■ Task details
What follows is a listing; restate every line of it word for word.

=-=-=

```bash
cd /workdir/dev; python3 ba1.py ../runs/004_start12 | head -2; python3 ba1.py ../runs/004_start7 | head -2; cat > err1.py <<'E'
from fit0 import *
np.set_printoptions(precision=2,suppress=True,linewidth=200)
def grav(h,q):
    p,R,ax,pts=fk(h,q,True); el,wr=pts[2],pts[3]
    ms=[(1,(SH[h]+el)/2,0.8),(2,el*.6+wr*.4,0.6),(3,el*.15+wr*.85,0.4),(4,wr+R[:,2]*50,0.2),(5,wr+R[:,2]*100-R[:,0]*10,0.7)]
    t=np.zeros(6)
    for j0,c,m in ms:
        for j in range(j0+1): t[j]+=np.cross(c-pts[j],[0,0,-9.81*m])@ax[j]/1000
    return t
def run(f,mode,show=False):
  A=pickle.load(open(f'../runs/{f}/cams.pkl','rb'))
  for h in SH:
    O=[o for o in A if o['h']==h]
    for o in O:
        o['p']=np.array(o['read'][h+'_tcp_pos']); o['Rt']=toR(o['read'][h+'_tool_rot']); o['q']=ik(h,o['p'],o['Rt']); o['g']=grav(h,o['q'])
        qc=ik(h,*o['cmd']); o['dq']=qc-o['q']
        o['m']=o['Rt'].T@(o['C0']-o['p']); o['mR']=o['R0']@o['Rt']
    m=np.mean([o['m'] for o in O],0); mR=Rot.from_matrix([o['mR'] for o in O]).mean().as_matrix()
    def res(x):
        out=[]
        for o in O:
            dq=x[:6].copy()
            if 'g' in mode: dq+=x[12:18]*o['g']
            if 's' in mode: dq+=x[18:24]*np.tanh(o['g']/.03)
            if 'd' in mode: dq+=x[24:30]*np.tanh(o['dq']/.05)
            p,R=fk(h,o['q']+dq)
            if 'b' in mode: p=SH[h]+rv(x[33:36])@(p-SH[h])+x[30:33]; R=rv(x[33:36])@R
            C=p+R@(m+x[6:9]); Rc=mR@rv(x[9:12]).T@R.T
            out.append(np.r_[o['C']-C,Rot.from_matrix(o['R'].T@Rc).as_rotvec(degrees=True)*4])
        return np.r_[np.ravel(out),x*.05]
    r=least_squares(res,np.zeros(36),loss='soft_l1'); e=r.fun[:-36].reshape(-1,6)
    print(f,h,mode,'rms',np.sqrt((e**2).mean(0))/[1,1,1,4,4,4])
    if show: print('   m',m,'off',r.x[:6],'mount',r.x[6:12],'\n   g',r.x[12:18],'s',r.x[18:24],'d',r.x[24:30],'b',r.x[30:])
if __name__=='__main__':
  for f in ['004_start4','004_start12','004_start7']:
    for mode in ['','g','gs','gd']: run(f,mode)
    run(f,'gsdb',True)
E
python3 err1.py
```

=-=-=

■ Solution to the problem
```bash
cd /workdir/dev; python3 ba1.py ../runs/004_start12 | head -2; python3 ba1.py ../runs/004_start7 | head -2; cat > err1.py <<'E'
from fit0 import *
np.set_printoptions(precision=2,suppress=True,linewidth=200)
def grav(h,q):
    p,R,ax,pts=fk(h,q,True); el,wr=pts[2],pts[3]
    ms=[(1,(SH[h]+el)/2,0.8),(2,el*.6+wr*.4,0.6),(3,el*.15+wr*.85,0.4),(4,wr+R[:,2]*50,0.2),(5,wr+R[:,2]*100-R[:,0]*10,0.7)]
    t=np.zeros(6)
    for j0,c,m in ms:
        for j in range(j0+1): t[j]+=np.cross(c-pts[j],[0,0,-9.81*m])@ax[j]/1000
    return t
def run(f,mode,show=False):
  A=pickle.load(open(f'../runs/{f}/cams.pkl','rb'))
  for h in SH:
    O=[o for o in A if o['h']==h]
    for o in O:
        o['p']=np.array(o['read'][h+'_tcp_pos']); o['Rt']=toR(o['read'][h+'_tool_rot']); o['q']=ik(h,o['p'],o['Rt']); o['g']=grav(h,o['q'])
        qc=ik(h,*o['cmd']); o['dq']=qc-o['q']
        o['m']=o['Rt'].T@(o['C0']-o['p']); o['mR']=o['R0']@o['Rt']
    m=np.mean([o['m'] for o in O],0); mR=Rot.from_matrix([o['mR'] for o in O]).mean().as_matrix()
    def res(x):
        out=[]
        for o in O:
            dq=x[:6].copy()
            if 'g' in mode: dq+=x[12:18]*o['g']
            if 's' in mode: dq+=x[18:24]*np.tanh(o['g']/.03)
            if 'd' in mode: dq+=x[24:30]*np.tanh(o['dq']/.05)
            p,R=fk(h,o['q']+dq)
            if 'b' in mode: p=SH[h]+rv(x[33:36])@(p-SH[h])+x[30:33]; R=rv(x[33:36])@R
            C=p+R@(m+x[6:9]); Rc=mR@rv(x[9:12]).T@R.T
            out.append(np.r_[o['C']-C,Rot.from_matrix(o['R'].T@Rc).as_rotvec(degrees=True)*4])
        return np.r_[np.ravel(out),x*.05]
    r=least_squares(res,np.zeros(36),loss='soft_l1'); e=r.fun[:-36].reshape(-1,6)
    print(f,h,mode,'rms',np.sqrt((e**2).mean(0))/[1,1,1,4,4,4])
    if show: print('   m',m,'off',r.x[:6],'mount',r.x[6:12],'\n   g',r.x[12:18],'s',r.x[18:24],'d',r.x[24:30],'b',r.x[30:])
if __name__=='__main__':
  for f in ['004_start4','004_start12','004_start7']:
    for mode in ['','g','gs','gd']: run(f,mode)
    run(f,'gsdb',True)
E
python3 err1.py
```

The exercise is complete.